WAPI not a barrier to trade - but bias towards local firms is

The Semiconductor Industry Association (SIA) has demanded that the Chinese government abandon plans to impose a proprietary WLAN security standard on 1 June.

The standard, called Wired Authentication and Privacy Infrastructure (WAPI), was published last May in a bid to address the Chinese government's concerns that existing WLAN security standards were insufficiently strong. WAPI was to have become effective on 1 December 2003. However, lobbying on the part of the US government persuaded the Chinese to put back the deadline to June this year.

While overseas firms have had relatively little access to the WAPI specifications, the real trouble with the Chinese standard is that it's incompatible with those ratified by the IEEE and which the rest of the world has decided to follow, the SIA says.

"A unique Chinese national standard will slow the development of China's information technology industries because it will hamper the ability of Chinese firms to access the innovations emerging from thousands of companies around the world," warned the SIA's president, George Scalise.
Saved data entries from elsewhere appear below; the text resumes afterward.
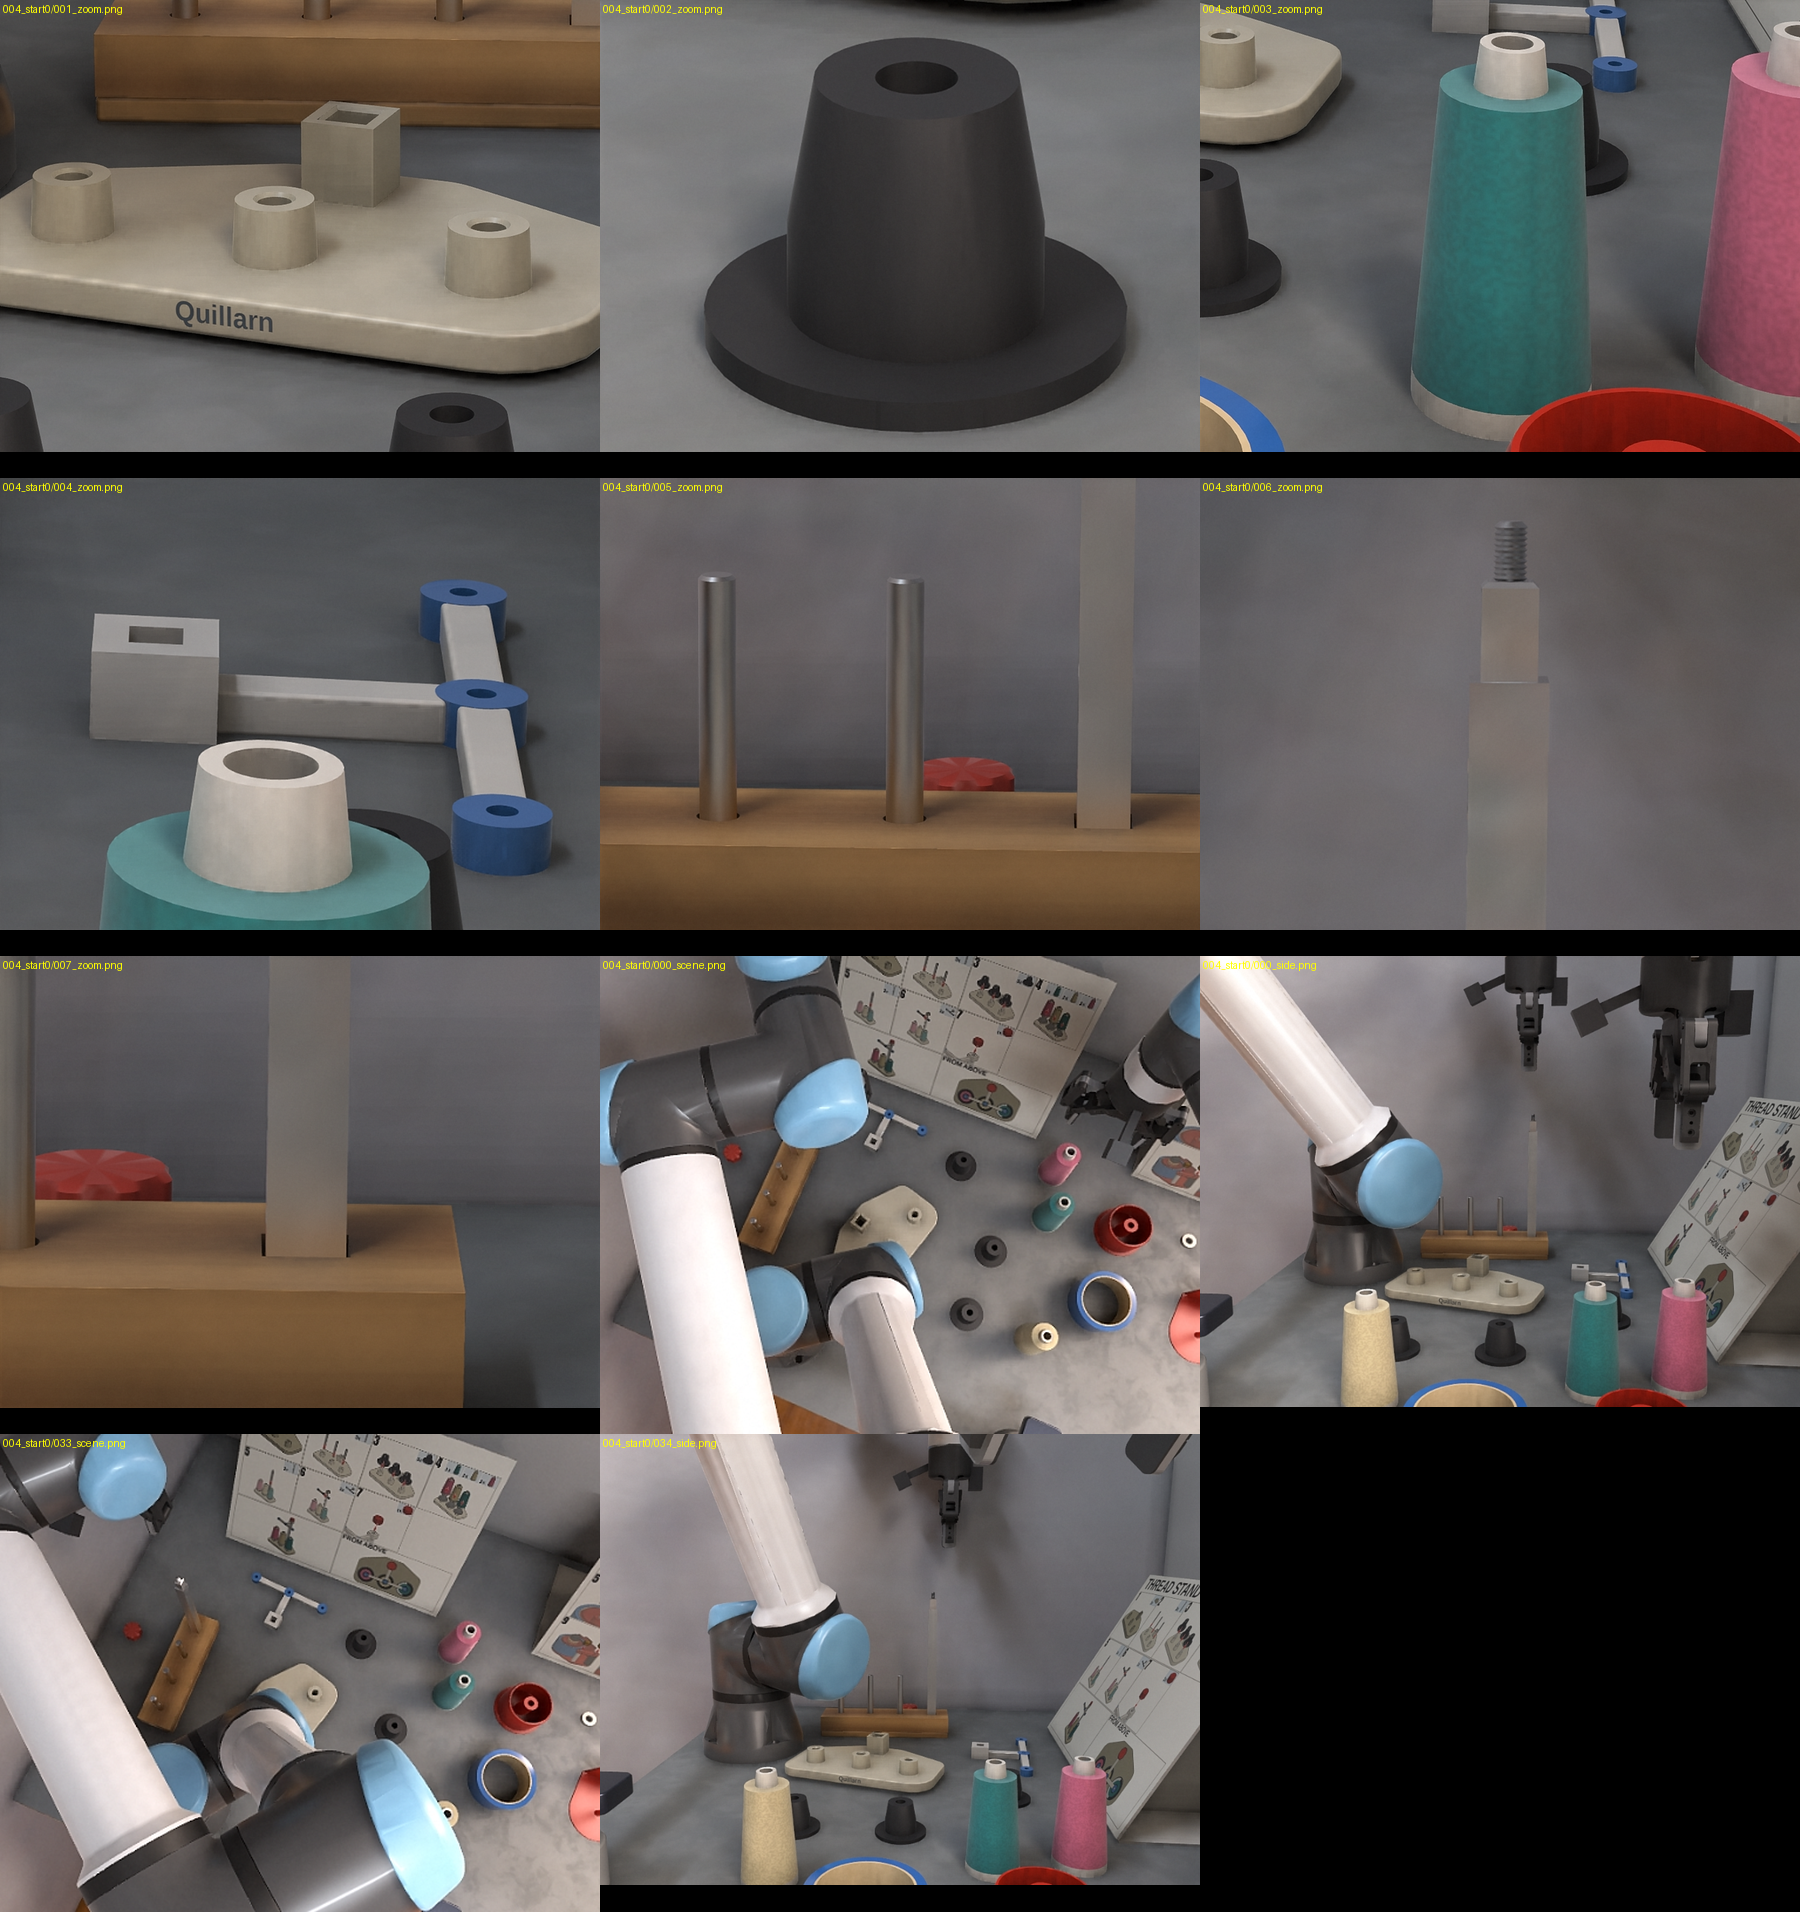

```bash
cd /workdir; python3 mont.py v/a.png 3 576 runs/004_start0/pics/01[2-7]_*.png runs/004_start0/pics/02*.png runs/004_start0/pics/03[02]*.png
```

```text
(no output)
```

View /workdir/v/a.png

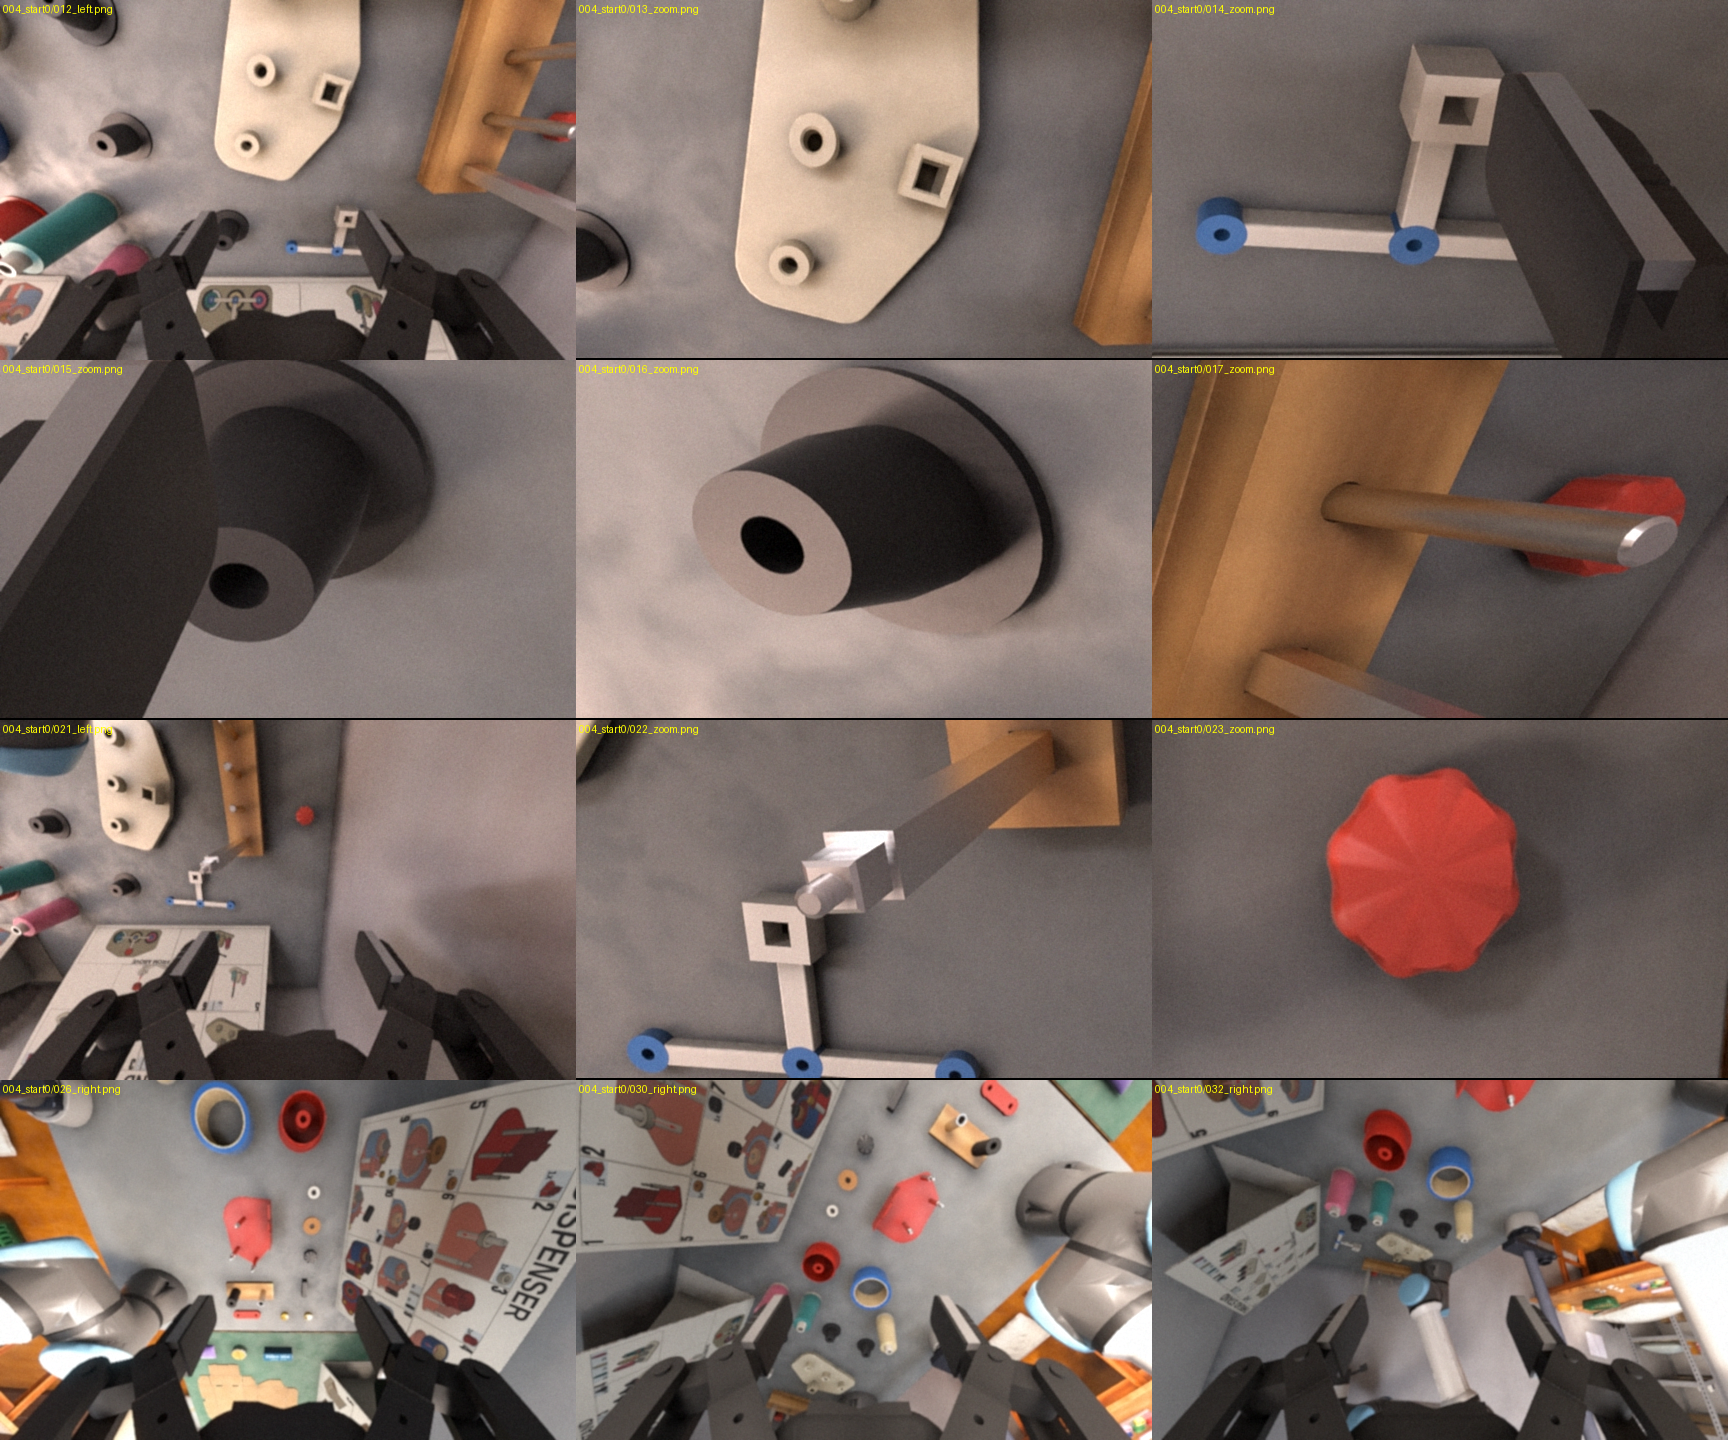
What Scalise really means, of course, is that the move will make it harder - ie. more expensive - for non-Chinese manufacturers, in particular the US chip makers his organisation represents, to sell WLAN kit to the Chinese. While we're all in favour of international standards, it has to be said that local standards tend to cause manufacturers more far difficulty than they do the consumers those manufacturers serve. There are numerous examples in IT and elsewhere of multiple standards existing happily side by side, territory by territory. GSM and CDMA, for instance, and even right- and left-hand drive automobiles.

The issue for manufacturers is simply financial: the cost of developing different products for different markets. But since they're more than happy to come up with proprietary, incompatible standards of their own when they see an opportunity - think back to the pre-802.11g days and the variety of 802.11b speed booster technologies on the market, not to mention today's 'bigger range, faster throughput' 802.11g extensions - they can't really complain when someone else has a go.

China is also pursuing other local, unique standards: it is creating its own high-definition DVD specification, for instance.

Local regulations and standards are stones on the path to market, they are not barriers to trade. Beating competitors at their own game is, in any case, what makes capitalism fun.

But while China has arguably every right to impose its own standards on its own market, it shouldn't restrict those firms who are willing to abide by the terms of entry into that arena. So we share the SIA's concerns over claims that the Chinese government will demand that foreign firms to partner with a pre-selected list of 24 local manufacturers in order to obtain the import permits they will need to sell WLAN kit in China.

That is a barrier to trade, and not only that, it potentially exposes importers' intellectual property to their Chinese competitors - rivals who also have the final say as to whether imported kit is WAPI-compliant or not.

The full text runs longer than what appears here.